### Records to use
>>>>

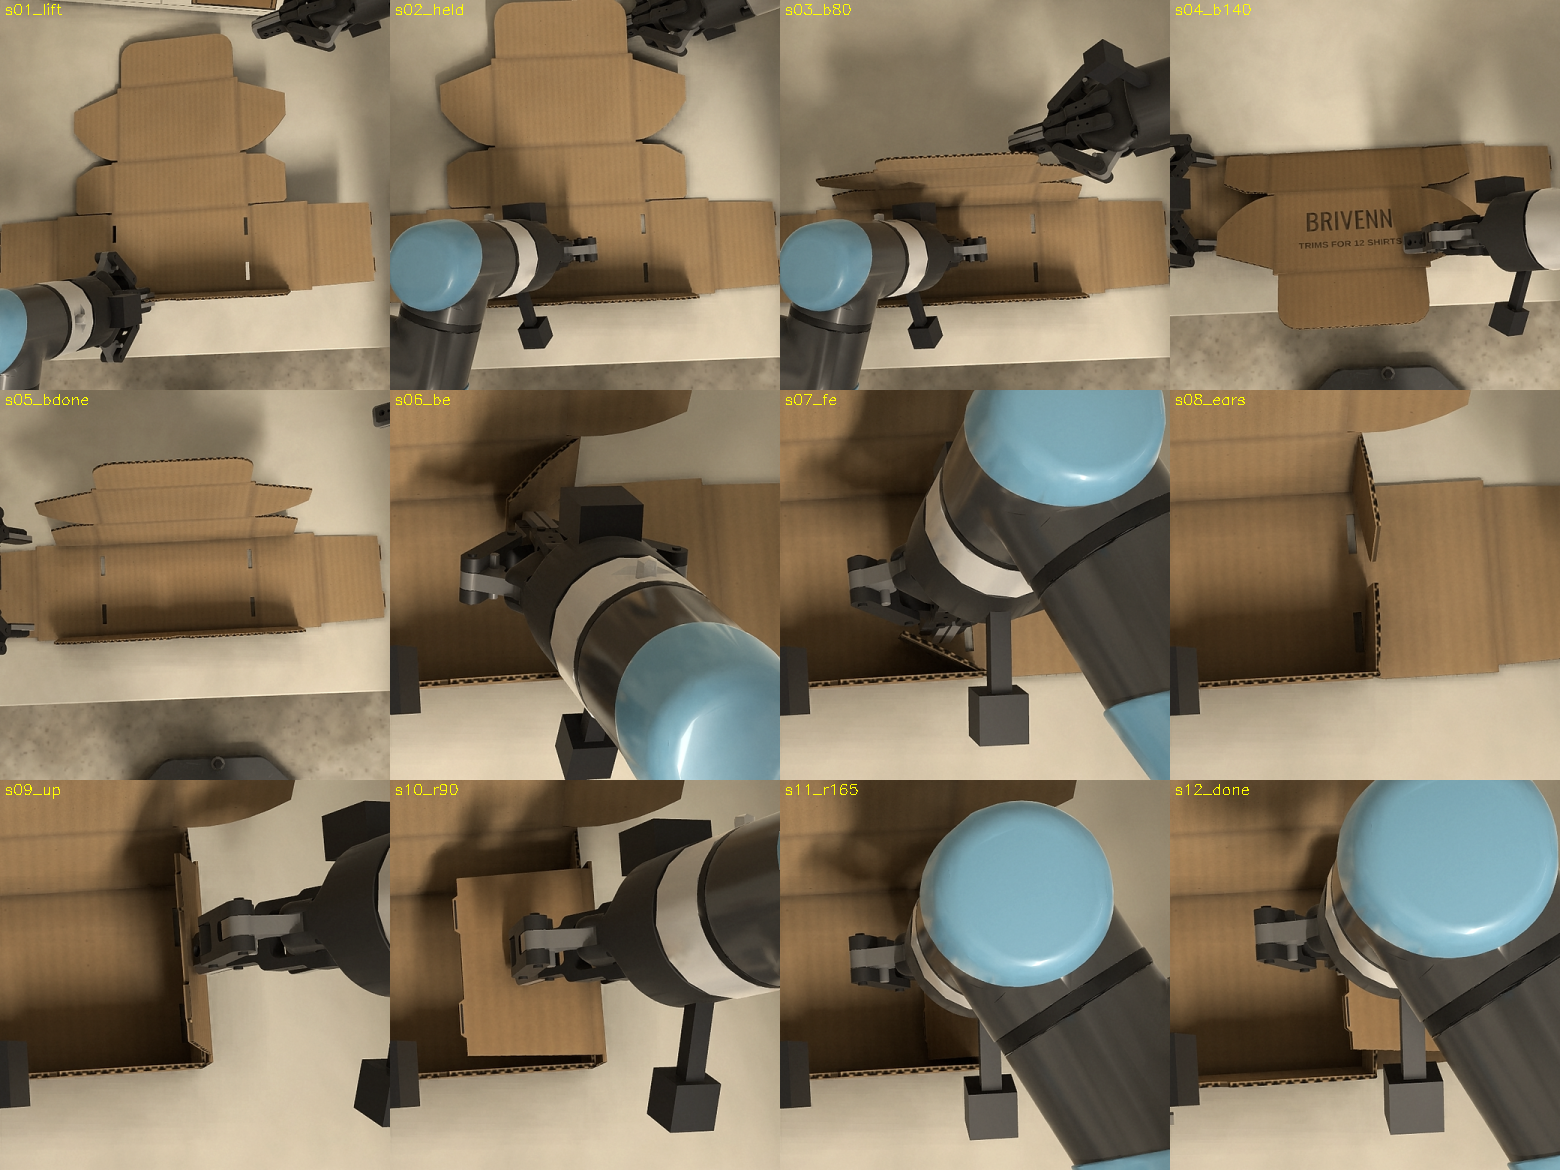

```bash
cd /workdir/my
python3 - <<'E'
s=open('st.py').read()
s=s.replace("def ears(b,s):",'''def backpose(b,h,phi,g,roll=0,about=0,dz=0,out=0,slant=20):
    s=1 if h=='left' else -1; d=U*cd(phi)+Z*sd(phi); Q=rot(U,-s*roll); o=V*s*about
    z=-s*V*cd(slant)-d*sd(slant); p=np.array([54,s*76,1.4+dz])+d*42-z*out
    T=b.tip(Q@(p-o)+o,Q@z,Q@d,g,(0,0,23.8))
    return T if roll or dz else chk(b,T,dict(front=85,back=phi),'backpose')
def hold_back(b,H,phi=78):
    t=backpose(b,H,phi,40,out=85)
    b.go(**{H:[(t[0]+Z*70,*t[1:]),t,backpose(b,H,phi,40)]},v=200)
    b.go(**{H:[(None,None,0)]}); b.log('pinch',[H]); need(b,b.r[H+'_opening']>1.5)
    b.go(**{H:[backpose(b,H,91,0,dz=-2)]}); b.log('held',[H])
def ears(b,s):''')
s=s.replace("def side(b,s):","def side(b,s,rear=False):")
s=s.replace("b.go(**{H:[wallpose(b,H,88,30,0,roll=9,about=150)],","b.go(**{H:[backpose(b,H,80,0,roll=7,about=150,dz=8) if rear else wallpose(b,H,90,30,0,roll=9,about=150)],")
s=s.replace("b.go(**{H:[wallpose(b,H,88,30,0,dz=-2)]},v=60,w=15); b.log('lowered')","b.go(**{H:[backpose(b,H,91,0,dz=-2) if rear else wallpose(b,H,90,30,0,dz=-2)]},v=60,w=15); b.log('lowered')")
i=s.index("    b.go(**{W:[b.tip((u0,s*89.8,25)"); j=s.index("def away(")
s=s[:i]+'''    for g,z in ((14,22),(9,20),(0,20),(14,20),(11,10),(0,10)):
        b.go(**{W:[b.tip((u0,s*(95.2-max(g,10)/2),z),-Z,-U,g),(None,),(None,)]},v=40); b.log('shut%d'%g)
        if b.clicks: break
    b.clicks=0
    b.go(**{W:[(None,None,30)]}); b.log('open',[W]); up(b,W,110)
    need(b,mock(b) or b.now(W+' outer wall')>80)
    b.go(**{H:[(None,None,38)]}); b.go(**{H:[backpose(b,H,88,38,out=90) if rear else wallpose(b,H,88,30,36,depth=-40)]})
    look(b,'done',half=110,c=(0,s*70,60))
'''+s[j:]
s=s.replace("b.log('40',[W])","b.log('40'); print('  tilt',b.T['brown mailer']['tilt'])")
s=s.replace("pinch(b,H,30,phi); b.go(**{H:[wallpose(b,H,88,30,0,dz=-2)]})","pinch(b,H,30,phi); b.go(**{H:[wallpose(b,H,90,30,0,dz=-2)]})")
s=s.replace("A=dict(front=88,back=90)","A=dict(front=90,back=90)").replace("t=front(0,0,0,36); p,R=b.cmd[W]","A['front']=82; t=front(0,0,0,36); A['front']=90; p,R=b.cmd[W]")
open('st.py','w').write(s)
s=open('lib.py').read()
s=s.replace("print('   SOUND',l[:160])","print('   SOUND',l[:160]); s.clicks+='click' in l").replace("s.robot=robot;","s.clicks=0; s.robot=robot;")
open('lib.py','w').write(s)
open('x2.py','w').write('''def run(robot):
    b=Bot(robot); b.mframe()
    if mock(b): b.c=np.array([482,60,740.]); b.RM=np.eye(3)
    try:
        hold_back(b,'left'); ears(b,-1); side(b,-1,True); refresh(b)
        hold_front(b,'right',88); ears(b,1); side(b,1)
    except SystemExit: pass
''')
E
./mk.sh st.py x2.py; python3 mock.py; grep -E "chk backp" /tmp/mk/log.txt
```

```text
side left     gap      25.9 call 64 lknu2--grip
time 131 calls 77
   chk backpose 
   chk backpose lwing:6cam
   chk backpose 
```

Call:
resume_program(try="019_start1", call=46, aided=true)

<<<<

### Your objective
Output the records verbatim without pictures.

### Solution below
```bash
cd /workdir/my
python3 - <<'E'
s=open('st.py').read()
s=s.replace("def ears(b,s):",'''def backpose(b,h,phi,g,roll=0,about=0,dz=0,out=0,slant=20):
    s=1 if h=='left' else -1; d=U*cd(phi)+Z*sd(phi); Q=rot(U,-s*roll); o=V*s*about
    z=-s*V*cd(slant)-d*sd(slant); p=np.array([54,s*76,1.4+dz])+d*42-z*out
    T=b.tip(Q@(p-o)+o,Q@z,Q@d,g,(0,0,23.8))
    return T if roll or dz else chk(b,T,dict(front=85,back=phi),'backpose')
def hold_back(b,H,phi=78):
    t=backpose(b,H,phi,40,out=85)
    b.go(**{H:[(t[0]+Z*70,*t[1:]),t,backpose(b,H,phi,40)]},v=200)
    b.go(**{H:[(None,None,0)]}); b.log('pinch',[H]); need(b,b.r[H+'_opening']>1.5)
    b.go(**{H:[backpose(b,H,91,0,dz=-2)]}); b.log('held',[H])
def ears(b,s):''')
s=s.replace("def side(b,s):","def side(b,s,rear=False):")
s=s.replace("b.go(**{H:[wallpose(b,H,88,30,0,roll=9,about=150)],","b.go(**{H:[backpose(b,H,80,0,roll=7,about=150,dz=8) if rear else wallpose(b,H,90,30,0,roll=9,about=150)],")
s=s.replace("b.go(**{H:[wallpose(b,H,88,30,0,dz=-2)]},v=60,w=15); b.log('lowered')","b.go(**{H:[backpose(b,H,91,0,dz=-2) if rear else wallpose(b,H,90,30,0,dz=-2)]},v=60,w=15); b.log('lowered')")
i=s.index("    b.go(**{W:[b.tip((u0,s*89.8,25)"); j=s.index("def away(")
s=s[:i]+'''    for g,z in ((14,22),(9,20),(0,20),(14,20),(11,10),(0,10)):
        b.go(**{W:[b.tip((u0,s*(95.2-max(g,10)/2),z),-Z,-U,g),(None,),(None,)]},v=40); b.log('shut%d'%g)
        if b.clicks: break
    b.clicks=0
    b.go(**{W:[(None,None,30)]}); b.log('open',[W]); up(b,W,110)
    need(b,mock(b) or b.now(W+' outer wall')>80)
    b.go(**{H:[(None,None,38)]}); b.go(**{H:[backpose(b,H,88,38,out=90) if rear else wallpose(b,H,88,30,36,depth=-40)]})
    look(b,'done',half=110,c=(0,s*70,60))
'''+s[j:]
s=s.replace("b.log('40',[W])","b.log('40'); print('  tilt',b.T['brown mailer']['tilt'])")
s=s.replace("pinch(b,H,30,phi); b.go(**{H:[wallpose(b,H,88,30,0,dz=-2)]})","pinch(b,H,30,phi); b.go(**{H:[wallpose(b,H,90,30,0,dz=-2)]})")
s=s.replace("A=dict(front=88,back=90)","A=dict(front=90,back=90)").replace("t=front(0,0,0,36); p,R=b.cmd[W]","A['front']=82; t=front(0,0,0,36); A['front']=90; p,R=b.cmd[W]")
open('st.py','w').write(s)
s=open('lib.py').read()
s=s.replace("print('   SOUND',l[:160])","print('   SOUND',l[:160]); s.clicks+='click' in l").replace("s.robot=robot;","s.clicks=0; s.robot=robot;")
open('lib.py','w').write(s)
open('x2.py','w').write('''def run(robot):
    b=Bot(robot); b.mframe()
    if mock(b): b.c=np.array([482,60,740.]); b.RM=np.eye(3)
    try:
        hold_back(b,'left'); ears(b,-1); side(b,-1,True); refresh(b)
        hold_front(b,'right',88); ears(b,1); side(b,1)
    except SystemExit: pass
''')
E
./mk.sh st.py x2.py; python3 mock.py; grep -E "chk backp" /tmp/mk/log.txt
```

```text
side left     gap      25.9 call 64 lknu2--grip
time 131 calls 77
   chk backpose 
   chk backpose lwing:6cam
   chk backpose 
```

Call:
resume_program(try="019_start1", call=46, aided=true)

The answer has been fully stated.